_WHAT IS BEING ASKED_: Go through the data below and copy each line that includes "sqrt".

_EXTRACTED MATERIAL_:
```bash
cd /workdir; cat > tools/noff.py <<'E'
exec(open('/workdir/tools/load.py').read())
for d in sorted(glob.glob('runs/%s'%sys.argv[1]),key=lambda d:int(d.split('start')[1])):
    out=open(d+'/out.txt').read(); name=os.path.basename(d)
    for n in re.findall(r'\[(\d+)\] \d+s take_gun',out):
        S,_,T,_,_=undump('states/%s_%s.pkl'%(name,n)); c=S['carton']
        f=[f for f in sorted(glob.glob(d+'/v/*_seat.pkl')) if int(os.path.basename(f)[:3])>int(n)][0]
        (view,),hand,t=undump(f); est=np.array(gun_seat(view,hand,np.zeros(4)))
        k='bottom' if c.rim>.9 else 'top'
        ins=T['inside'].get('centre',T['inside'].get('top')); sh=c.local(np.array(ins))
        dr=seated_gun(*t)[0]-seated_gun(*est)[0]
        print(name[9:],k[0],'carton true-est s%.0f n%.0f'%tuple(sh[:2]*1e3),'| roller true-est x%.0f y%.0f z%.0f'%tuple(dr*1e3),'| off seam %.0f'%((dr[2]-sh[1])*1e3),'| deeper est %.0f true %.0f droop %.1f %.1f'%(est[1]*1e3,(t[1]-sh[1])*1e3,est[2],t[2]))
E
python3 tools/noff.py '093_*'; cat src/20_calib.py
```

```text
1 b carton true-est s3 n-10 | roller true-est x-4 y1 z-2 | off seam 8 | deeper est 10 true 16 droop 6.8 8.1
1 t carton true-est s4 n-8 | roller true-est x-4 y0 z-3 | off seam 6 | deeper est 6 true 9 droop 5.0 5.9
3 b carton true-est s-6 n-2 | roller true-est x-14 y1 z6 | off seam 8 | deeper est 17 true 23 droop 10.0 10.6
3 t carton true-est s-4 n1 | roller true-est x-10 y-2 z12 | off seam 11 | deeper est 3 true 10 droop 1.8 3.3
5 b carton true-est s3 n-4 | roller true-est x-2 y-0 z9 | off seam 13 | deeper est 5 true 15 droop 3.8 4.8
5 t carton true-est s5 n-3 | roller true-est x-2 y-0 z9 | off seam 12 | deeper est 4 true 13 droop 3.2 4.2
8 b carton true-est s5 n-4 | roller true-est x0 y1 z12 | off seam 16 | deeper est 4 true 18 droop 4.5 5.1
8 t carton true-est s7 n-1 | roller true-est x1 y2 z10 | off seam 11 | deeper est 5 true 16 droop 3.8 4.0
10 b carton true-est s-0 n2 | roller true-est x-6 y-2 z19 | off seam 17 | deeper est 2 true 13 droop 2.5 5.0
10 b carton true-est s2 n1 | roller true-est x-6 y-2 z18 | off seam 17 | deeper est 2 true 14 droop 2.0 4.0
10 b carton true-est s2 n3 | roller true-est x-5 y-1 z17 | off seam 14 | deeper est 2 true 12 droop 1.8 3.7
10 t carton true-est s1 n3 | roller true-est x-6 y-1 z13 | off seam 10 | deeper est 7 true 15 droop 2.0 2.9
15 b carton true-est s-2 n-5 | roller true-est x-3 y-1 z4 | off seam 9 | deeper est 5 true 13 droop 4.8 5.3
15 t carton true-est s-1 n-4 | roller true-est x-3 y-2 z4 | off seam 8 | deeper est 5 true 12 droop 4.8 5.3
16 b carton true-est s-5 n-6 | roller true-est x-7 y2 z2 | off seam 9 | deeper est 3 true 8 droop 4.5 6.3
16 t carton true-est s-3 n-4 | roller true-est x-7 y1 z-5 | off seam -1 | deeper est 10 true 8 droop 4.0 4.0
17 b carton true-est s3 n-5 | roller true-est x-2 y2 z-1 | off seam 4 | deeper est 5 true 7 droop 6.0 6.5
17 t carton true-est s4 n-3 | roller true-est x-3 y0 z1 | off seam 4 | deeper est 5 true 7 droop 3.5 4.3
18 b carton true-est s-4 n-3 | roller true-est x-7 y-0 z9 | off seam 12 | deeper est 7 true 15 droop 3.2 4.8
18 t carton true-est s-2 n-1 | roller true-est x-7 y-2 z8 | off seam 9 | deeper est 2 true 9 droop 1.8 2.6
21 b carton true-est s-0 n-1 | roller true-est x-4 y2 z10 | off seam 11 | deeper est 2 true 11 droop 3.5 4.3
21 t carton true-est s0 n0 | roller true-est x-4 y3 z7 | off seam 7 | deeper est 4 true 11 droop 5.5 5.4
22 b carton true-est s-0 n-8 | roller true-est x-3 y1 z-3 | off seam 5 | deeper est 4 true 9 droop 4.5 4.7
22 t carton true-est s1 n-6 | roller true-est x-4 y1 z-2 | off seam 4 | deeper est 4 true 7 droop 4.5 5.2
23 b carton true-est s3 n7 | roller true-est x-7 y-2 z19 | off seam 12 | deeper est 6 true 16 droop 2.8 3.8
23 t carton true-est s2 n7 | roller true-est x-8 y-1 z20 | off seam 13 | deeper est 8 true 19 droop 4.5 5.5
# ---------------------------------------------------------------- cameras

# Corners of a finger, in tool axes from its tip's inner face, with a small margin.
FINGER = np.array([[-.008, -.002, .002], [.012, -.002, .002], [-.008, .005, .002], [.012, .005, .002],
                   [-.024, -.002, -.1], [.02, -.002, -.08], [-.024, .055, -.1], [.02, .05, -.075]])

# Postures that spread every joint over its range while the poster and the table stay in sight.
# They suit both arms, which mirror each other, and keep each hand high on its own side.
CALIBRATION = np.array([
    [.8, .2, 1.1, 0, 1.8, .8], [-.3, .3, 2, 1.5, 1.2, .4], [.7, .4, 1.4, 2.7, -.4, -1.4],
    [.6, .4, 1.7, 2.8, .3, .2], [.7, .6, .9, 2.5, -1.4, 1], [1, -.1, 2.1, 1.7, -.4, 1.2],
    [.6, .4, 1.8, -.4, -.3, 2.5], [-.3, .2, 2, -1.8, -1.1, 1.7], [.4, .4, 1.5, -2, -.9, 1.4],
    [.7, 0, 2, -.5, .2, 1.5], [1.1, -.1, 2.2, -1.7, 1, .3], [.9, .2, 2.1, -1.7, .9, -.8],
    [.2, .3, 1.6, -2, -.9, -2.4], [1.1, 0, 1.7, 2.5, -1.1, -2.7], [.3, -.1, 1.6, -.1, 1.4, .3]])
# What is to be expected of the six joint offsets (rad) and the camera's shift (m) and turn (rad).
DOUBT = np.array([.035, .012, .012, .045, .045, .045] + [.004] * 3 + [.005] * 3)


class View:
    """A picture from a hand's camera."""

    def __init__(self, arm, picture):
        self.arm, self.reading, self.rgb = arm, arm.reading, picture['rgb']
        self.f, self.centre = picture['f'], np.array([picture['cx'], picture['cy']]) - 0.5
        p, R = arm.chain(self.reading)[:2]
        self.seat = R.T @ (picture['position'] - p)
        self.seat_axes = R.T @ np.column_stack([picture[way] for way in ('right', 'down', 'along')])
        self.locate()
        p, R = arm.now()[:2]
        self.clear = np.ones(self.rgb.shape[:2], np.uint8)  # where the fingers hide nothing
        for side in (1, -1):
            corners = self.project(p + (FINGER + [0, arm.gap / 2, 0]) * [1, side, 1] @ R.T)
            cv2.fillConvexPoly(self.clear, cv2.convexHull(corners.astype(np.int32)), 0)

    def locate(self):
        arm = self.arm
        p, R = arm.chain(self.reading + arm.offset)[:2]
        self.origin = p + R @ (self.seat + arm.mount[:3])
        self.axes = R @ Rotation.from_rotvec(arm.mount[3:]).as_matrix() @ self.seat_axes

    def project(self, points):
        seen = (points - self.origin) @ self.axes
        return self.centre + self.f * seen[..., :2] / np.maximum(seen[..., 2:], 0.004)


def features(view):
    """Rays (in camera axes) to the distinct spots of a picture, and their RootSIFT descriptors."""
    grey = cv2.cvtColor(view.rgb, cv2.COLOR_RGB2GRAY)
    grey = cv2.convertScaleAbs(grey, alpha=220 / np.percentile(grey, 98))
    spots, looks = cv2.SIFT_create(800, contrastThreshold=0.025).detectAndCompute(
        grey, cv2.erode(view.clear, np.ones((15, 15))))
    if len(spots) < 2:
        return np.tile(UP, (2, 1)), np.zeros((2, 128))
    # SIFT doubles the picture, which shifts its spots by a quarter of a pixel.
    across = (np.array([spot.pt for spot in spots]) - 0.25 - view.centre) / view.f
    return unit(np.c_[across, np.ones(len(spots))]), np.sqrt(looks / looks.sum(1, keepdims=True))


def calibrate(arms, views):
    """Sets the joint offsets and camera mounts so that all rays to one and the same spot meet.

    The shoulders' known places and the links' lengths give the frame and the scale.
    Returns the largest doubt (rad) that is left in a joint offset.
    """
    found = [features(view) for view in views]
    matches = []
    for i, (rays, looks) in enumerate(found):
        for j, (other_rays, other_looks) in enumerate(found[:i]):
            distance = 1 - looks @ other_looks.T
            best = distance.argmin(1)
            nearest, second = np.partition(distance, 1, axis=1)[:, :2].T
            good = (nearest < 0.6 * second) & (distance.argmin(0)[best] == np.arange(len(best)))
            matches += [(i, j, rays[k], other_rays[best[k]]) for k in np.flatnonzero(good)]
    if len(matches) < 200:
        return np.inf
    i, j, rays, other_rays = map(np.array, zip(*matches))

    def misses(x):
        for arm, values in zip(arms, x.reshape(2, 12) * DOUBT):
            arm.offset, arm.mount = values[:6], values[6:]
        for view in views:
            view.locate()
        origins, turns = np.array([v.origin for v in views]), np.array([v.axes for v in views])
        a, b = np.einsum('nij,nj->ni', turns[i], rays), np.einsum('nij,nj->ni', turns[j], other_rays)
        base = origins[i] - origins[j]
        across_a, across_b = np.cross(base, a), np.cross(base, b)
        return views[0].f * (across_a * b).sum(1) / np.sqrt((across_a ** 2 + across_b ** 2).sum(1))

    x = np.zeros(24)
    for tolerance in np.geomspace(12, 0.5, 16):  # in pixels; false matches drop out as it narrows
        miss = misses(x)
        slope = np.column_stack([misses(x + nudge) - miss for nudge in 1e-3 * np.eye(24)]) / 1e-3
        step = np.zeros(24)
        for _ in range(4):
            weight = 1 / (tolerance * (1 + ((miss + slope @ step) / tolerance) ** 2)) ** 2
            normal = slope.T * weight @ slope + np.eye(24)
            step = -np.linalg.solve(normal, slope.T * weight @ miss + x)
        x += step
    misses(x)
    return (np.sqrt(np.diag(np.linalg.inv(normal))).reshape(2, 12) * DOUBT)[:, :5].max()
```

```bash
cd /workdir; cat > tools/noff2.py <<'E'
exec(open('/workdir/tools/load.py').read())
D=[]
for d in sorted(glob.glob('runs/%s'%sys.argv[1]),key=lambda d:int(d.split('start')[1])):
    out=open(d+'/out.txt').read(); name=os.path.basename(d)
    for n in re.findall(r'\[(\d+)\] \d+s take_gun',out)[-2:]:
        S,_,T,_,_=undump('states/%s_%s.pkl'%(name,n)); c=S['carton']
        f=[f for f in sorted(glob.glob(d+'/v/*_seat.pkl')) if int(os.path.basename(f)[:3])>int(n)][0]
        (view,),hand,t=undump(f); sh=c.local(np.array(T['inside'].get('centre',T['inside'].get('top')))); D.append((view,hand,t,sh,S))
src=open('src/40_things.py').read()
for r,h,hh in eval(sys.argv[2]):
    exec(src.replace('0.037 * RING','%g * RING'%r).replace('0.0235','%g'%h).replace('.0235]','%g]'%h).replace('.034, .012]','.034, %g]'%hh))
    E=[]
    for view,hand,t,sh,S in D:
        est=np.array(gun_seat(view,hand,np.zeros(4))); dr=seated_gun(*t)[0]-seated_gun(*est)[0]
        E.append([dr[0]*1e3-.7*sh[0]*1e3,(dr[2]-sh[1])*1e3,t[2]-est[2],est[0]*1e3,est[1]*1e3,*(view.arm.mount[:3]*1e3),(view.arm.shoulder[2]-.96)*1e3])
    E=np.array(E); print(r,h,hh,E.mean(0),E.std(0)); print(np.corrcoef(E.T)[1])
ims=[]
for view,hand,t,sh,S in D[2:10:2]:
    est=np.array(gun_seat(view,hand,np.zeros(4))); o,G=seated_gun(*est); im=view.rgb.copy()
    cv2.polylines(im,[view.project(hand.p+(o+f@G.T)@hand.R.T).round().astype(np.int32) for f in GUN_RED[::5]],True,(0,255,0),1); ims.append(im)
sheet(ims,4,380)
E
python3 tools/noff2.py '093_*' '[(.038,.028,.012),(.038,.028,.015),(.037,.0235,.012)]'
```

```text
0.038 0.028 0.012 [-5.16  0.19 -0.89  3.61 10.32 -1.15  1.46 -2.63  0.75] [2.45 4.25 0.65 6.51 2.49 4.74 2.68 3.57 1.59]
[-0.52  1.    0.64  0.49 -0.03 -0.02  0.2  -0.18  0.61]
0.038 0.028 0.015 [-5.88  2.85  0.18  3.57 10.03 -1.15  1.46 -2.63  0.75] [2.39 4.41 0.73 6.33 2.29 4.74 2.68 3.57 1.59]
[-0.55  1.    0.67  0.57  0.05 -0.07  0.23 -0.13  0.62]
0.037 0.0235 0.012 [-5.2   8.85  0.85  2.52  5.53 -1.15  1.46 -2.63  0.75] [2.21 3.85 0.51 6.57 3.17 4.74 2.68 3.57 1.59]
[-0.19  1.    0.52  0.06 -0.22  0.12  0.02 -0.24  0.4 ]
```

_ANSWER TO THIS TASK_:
    return unit(np.c_[across, np.ones(len(spots))]), np.sqrt(looks / looks.sum(1, keepdims=True))
        return views[0].f * (across_a * b).sum(1) / np.sqrt((across_a ** 2 + across_b ** 2).sum(1))
    return (np.sqrt(np.diag(np.linalg.inv(normal))).reshape(2, 12) * DOUBT)[:, :5].max()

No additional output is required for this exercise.